On the Holmes-Rahe stress scale, the loss of a spouse is the #1 stressor, loss of a close family member #5, and the loss of a close friend #17. Though every job has challenges and stress, the loss of one's job is #8 of the 43 H-R life stress factors. If you take any one of the prior four life events and add any combination of the eighteen indirectly related factors in the list; it is easy to understand why many are suddenly experiencing an extraordinary amount of stress!

"PITTSBURGH (KDKA) – COVID Anger, It is a very real thing, and it’s growing. You can hear it in people’s voices and see it in a lack of patience.“We are dealing with extra levels and layers of stress than we’ve ever had to deal with ever before and on a very large scale,” says James Shamlin, LCSW Cranberry Psychological Center. “We’re dealing with more fear and holding onto more stress day today I think allowing us to be a little shorter on sleep and not able to use our coping mechanisms and stress reductions kind of strategies and holding onto our fears of the future.”

Maslow's Hierarchy of Needs

No one chose the current pandemic, and as has been said; it chose us. In doing so, it took away some life's choices from us, AND added some we would never normally have to make, plus placed others undeservedly upon us; forcing us to make sudden adjustments and changes to our lives; pushing us immediately into high stress situations. It has placed individuals and their friends, and their family at great risk. Our usual support network is disrupted. We have to go back and manage our most basic physiological needs, represented as pictured in Maslow's Hierarchy of Needs. A job loss prevents us from providing for basics like food on the table, to pay bills, risk losing our home or be evicted. Those are probable reasons why we see from some, strong reactions against any controls on their life to control the spread. There are no Rx or over-the-counter remedies. Until there are proven medicinal &/or pharmaceutical solutions; the only preventative and remedial ones are masks, distancing, personal hygiene, hospitalization, and Zoom; with the latter not at all a solution for the majority.

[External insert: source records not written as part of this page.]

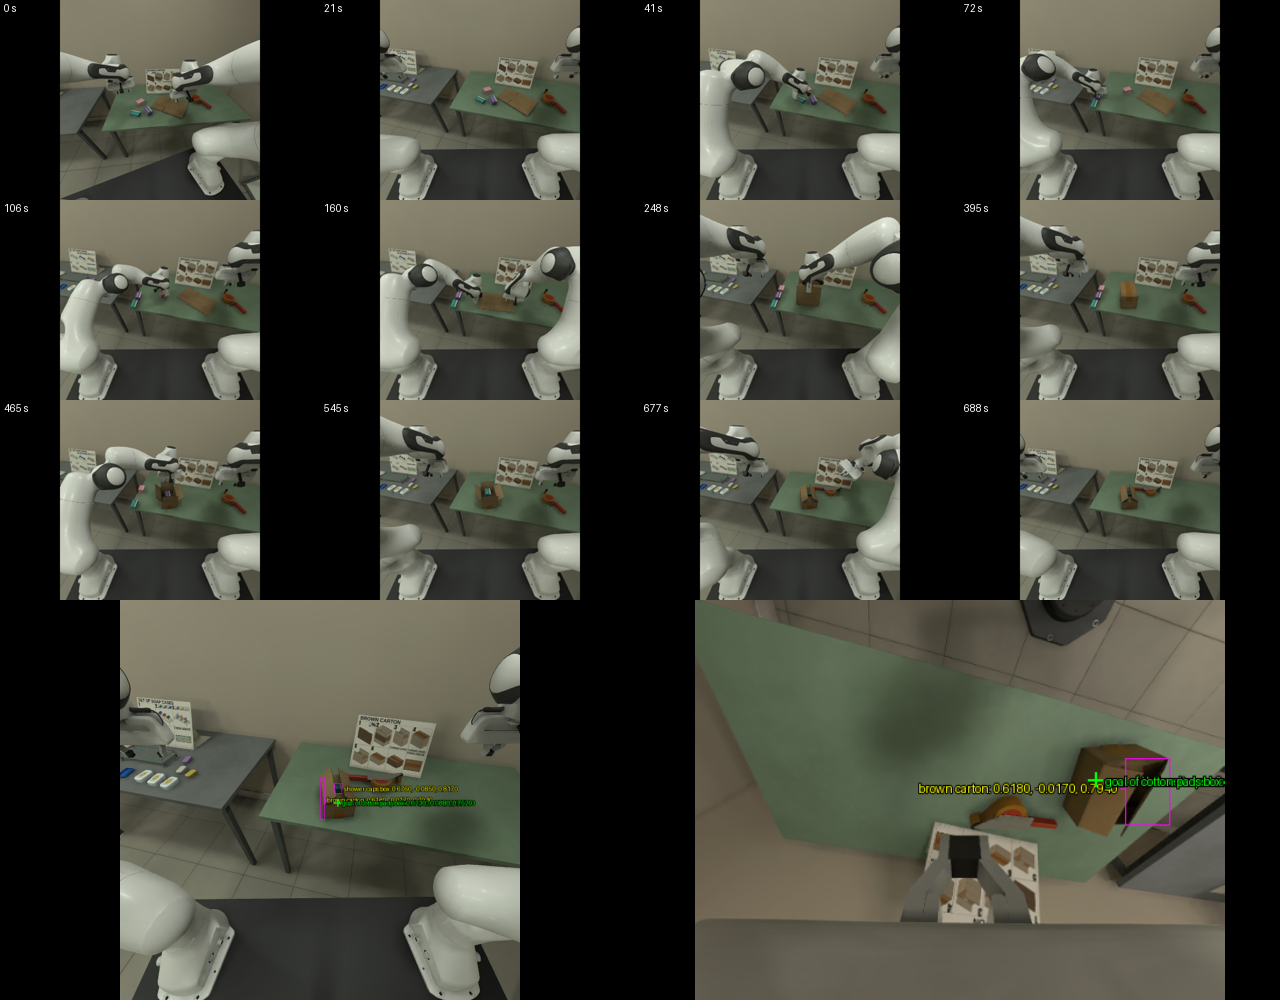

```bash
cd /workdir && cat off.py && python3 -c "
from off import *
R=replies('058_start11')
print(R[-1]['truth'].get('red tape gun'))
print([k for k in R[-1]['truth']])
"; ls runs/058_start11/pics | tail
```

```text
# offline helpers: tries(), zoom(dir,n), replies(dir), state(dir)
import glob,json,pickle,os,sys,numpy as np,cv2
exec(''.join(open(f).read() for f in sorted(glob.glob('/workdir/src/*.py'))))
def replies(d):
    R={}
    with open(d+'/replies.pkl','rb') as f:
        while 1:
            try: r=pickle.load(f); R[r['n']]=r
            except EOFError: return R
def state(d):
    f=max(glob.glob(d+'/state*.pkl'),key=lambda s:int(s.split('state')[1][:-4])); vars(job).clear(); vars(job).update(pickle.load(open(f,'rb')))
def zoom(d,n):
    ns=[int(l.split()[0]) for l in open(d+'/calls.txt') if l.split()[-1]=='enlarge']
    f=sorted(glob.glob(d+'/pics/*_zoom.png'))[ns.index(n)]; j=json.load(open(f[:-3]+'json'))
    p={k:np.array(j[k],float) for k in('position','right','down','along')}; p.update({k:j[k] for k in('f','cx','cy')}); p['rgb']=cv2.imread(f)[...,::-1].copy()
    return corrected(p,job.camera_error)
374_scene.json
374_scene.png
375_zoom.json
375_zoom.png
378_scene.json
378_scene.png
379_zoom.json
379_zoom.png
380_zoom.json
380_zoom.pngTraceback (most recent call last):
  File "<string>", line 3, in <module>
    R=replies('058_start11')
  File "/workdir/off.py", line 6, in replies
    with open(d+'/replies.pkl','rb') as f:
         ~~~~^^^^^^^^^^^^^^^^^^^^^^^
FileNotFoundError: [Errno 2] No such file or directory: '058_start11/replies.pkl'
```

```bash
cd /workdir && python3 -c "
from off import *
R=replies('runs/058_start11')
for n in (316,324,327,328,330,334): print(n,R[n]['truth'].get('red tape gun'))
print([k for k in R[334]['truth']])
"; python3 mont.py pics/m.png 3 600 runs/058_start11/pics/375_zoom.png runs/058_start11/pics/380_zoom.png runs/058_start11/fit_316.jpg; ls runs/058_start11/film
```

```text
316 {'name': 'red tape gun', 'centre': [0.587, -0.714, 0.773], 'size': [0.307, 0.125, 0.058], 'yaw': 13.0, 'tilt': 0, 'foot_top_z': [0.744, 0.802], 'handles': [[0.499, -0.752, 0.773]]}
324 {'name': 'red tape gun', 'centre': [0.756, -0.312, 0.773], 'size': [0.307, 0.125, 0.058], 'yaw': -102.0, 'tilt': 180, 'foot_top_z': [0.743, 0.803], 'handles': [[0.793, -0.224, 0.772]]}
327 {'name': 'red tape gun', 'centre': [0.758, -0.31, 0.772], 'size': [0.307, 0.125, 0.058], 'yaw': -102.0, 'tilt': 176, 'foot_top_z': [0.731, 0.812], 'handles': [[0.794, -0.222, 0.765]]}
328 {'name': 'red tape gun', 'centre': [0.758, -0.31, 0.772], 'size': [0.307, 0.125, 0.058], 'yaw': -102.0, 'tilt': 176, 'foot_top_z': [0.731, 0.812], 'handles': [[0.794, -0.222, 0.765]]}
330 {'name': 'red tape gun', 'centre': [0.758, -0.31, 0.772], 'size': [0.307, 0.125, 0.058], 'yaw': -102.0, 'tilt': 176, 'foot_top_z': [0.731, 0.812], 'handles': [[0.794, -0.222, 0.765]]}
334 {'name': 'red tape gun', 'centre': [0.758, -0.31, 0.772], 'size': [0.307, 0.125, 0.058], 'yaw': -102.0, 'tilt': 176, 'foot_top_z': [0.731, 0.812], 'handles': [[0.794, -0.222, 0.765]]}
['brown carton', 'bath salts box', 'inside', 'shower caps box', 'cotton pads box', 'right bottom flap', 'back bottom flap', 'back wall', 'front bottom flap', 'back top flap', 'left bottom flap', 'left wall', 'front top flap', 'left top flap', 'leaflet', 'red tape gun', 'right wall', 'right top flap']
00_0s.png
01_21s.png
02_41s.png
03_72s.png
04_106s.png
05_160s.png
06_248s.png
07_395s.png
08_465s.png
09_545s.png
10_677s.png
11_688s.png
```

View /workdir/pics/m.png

We will be frustrated with the uncertainty of, the lack of information about, and our ability to cope with COVID over the next couple of years. The current societal solutions imposed upon us were not organic, hence they feel unnatural and in turn seem more stressful. The controls are not the new way, they are only a temporary way, a workaround to safely walk the path to the future. We can choose how to best react to the crisis we are in, even if we lost someone close to us. Although COVID has caused the loss of life, can be life-threatening, or create lifelong health problems for others; its presence and our need to distance from it are thankfully not permanent. For the good of us all, we can manage thru it; just as generations before us lived thru catastrophes, poverty, plagues, pandemics, wars, and rumors of wars; that were much longer than anyone thought they would be at the time.

Is wishing to go back to 'normal' or looking for a 'new normal' paradoxical? Does going back to normal or desperately seeking a new normal, give us a sense of false hope? In some events where we passed a tipping point, such as the loss of a loved one; there is no path to go back to normal. There is only the long walk through Shock, Anger, Denial, Guilt, Grievance, and Acceptance. We may have reached a world-wide tipping point with this particular airborne virus, that has dramatically and permanently impacted the way we all live on earth.

(C) RPetti 09192020

Why do we yearn for normal? Why when things are normal, it starts to 'get old'? Then we wish to quickly get to a new normal, and the cycle repeats. We seem to be on a constant search for another new scenario; hoping someday to get to nirvana or paradise. Why is it when we get over the rainbow; for some reason we then wish to get back home. As many have discovered, home or normal, isn't a place; it is where your heart is and where your spirit lives!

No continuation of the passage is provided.